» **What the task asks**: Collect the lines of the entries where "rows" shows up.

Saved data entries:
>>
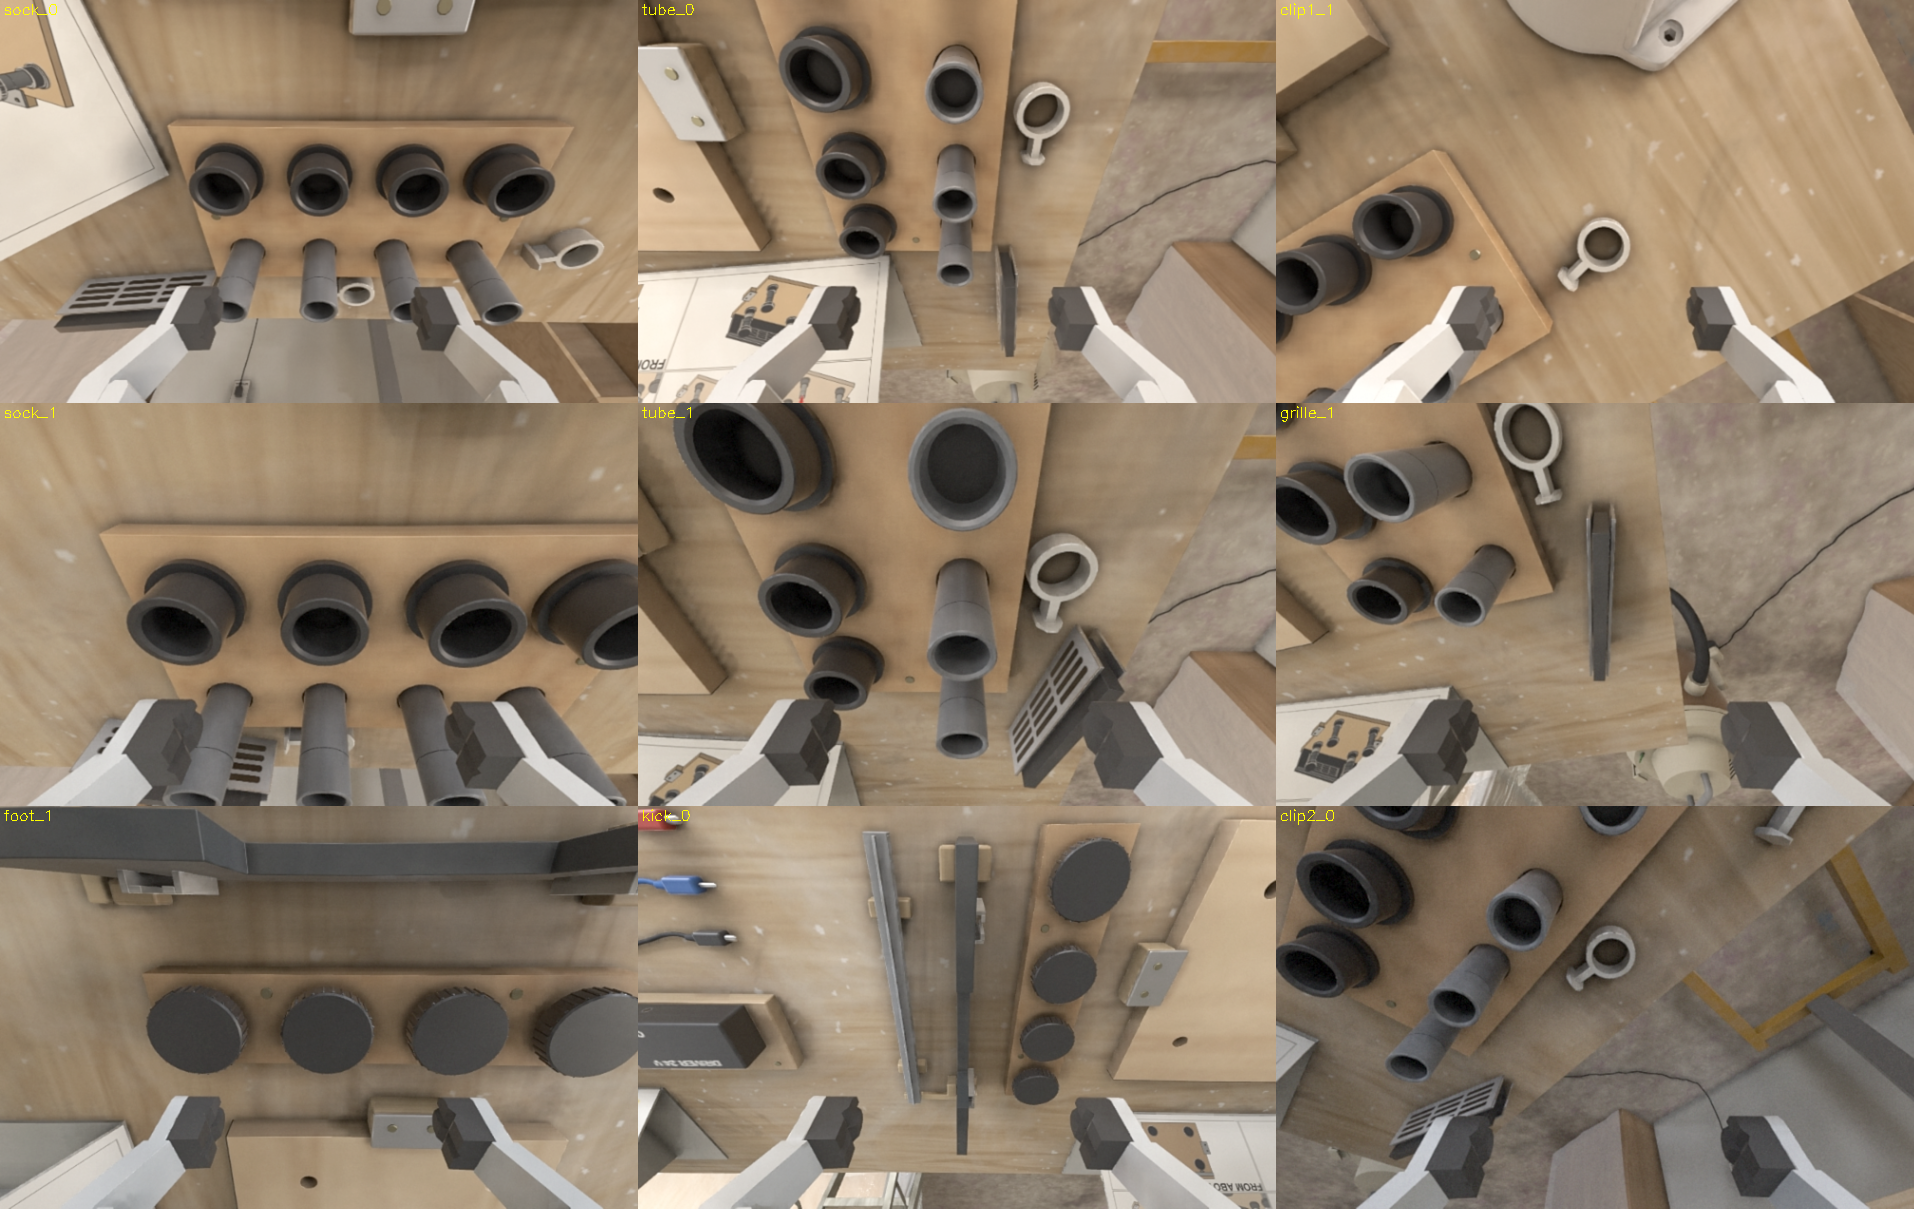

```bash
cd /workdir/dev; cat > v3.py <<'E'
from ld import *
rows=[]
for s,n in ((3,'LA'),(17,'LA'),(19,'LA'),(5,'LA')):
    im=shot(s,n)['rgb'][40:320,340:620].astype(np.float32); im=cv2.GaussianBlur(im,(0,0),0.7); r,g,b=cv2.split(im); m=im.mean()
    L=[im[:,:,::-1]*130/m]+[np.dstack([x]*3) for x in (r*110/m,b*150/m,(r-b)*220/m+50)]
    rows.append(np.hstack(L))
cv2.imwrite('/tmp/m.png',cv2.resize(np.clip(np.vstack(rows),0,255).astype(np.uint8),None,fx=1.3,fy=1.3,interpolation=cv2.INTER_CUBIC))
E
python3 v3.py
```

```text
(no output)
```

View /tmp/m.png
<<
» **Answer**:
rows=[]
    rows.append(np.hstack(L))
cv2.imwrite('/tmp/m.png',cv2.resize(np.clip(np.vstack(rows),0,255).astype(np.uint8),None,fx=1.3,fy=1.3,interpolation=cv2.INTER_CUBIC))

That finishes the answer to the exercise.